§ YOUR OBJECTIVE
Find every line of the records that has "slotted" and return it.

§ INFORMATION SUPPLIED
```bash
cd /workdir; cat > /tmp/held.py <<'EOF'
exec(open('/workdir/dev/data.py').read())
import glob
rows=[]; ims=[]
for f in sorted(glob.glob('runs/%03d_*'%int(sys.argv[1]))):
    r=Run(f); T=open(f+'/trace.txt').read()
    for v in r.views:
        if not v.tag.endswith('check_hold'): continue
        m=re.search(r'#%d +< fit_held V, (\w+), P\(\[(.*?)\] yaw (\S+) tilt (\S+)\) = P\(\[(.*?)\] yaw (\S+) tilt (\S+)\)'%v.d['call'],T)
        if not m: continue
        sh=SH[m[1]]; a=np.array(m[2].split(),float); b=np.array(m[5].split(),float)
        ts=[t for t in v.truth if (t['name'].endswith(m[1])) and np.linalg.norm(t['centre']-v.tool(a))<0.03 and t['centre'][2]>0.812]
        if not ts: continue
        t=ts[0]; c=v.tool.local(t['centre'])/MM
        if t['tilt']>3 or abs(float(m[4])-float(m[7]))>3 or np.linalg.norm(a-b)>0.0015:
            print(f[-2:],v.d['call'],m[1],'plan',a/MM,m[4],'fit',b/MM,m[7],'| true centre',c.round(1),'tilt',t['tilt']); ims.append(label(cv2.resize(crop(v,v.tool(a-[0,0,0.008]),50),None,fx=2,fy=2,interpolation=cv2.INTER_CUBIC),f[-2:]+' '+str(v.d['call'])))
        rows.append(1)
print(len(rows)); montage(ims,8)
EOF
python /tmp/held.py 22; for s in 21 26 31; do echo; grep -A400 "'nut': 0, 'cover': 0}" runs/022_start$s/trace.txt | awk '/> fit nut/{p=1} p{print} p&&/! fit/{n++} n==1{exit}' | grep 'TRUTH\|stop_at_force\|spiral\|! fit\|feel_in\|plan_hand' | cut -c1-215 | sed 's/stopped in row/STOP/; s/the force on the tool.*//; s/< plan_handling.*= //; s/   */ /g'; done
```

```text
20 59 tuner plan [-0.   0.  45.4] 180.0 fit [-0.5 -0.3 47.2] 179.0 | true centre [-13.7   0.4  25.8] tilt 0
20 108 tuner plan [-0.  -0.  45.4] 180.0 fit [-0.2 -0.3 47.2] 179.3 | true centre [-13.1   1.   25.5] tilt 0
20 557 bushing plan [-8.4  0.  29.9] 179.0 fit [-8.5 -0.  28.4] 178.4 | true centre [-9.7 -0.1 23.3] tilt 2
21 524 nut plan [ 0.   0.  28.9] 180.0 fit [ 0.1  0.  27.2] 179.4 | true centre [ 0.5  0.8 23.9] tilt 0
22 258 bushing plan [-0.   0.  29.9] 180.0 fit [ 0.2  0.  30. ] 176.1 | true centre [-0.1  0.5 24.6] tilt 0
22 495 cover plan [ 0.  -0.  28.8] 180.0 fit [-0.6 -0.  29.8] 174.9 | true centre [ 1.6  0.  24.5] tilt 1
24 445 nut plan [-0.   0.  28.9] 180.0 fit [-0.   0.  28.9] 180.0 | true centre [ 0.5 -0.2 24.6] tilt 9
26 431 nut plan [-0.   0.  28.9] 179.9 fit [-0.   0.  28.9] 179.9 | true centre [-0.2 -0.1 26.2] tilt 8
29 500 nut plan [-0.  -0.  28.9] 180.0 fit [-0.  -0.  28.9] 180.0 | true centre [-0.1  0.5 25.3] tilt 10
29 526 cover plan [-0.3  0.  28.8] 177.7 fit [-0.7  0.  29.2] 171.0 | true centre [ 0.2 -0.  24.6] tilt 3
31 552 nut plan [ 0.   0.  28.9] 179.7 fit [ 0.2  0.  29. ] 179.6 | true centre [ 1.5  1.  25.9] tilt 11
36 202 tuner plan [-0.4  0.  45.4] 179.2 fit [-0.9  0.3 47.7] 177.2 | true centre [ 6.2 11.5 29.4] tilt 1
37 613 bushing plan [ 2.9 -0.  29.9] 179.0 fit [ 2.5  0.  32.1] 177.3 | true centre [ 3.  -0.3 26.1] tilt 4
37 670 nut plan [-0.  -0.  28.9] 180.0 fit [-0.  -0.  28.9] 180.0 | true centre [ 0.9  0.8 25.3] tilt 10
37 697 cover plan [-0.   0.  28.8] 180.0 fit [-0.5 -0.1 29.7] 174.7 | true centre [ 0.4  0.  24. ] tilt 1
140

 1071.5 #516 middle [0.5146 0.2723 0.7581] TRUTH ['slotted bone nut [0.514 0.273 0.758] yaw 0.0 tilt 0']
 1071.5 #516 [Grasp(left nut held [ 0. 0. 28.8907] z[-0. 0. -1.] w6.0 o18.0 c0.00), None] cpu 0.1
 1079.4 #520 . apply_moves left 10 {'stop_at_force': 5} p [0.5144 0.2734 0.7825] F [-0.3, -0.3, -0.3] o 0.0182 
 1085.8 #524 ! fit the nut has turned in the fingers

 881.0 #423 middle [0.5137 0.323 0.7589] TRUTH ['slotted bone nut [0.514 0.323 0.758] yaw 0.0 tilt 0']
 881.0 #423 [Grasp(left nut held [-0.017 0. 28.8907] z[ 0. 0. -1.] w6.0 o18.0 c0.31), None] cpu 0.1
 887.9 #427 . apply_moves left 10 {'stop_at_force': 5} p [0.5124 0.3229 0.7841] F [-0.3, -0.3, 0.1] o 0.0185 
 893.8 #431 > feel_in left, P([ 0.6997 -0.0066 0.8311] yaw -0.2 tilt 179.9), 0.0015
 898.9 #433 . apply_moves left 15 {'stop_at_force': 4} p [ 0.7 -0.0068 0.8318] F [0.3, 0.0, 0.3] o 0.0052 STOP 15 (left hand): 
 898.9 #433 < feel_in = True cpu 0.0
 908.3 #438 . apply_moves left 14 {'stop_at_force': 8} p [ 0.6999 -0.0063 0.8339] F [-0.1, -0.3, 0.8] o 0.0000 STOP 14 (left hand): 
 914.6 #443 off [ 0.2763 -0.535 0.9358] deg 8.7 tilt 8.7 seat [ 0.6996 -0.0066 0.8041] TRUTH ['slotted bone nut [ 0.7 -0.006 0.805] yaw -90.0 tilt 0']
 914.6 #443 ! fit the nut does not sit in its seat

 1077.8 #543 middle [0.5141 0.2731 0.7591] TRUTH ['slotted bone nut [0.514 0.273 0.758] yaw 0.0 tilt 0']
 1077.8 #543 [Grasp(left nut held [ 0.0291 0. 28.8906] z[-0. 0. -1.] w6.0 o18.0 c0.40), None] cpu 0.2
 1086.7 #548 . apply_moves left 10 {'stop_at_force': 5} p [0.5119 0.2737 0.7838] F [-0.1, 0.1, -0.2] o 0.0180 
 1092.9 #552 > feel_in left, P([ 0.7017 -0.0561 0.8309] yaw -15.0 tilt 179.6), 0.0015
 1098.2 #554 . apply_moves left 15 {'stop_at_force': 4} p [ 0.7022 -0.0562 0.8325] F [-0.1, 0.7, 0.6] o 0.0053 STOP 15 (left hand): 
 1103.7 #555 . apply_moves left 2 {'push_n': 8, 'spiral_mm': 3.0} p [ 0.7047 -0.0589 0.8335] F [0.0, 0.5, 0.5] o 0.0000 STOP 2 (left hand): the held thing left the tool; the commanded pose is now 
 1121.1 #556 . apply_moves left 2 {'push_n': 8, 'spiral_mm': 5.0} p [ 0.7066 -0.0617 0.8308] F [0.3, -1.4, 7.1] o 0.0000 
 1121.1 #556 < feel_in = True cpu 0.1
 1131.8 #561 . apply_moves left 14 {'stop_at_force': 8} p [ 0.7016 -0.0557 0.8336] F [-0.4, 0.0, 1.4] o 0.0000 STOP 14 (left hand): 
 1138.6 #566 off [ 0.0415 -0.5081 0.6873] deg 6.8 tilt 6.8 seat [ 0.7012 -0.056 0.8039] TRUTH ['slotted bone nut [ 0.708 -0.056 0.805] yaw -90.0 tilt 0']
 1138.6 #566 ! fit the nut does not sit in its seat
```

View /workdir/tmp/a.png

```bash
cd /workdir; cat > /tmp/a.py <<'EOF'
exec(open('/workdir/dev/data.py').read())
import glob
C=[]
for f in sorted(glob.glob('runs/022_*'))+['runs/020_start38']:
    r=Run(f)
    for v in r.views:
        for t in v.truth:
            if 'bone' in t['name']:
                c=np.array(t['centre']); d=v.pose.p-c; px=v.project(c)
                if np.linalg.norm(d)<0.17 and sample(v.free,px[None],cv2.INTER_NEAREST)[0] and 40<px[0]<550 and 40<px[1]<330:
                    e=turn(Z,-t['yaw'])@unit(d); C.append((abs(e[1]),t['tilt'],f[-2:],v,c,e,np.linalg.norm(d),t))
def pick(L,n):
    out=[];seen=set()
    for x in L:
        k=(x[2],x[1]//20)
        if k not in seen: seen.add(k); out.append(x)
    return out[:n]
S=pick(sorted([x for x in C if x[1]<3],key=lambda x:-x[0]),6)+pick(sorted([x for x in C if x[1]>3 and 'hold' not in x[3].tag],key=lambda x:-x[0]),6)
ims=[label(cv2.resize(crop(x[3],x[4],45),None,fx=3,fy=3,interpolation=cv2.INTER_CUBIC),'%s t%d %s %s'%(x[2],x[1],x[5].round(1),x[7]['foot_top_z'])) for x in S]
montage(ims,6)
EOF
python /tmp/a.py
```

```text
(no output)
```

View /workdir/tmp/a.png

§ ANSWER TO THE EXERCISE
 1071.5 #516 middle [0.5146 0.2723 0.7581] TRUTH ['slotted bone nut [0.514 0.273 0.758] yaw 0.0 tilt 0']
 881.0 #423 middle [0.5137 0.323 0.7589] TRUTH ['slotted bone nut [0.514 0.323 0.758] yaw 0.0 tilt 0']
 914.6 #443 off [ 0.2763 -0.535 0.9358] deg 8.7 tilt 8.7 seat [ 0.6996 -0.0066 0.8041] TRUTH ['slotted bone nut [ 0.7 -0.006 0.805] yaw -90.0 tilt 0']
 1077.8 #543 middle [0.5141 0.2731 0.7591] TRUTH ['slotted bone nut [0.514 0.273 0.758] yaw 0.0 tilt 0']
 1138.6 #566 off [ 0.0415 -0.5081 0.6873] deg 6.8 tilt 6.8 seat [ 0.7012 -0.056 0.8039] TRUTH ['slotted bone nut [ 0.708 -0.056 0.805] yaw -90.0 tilt 0']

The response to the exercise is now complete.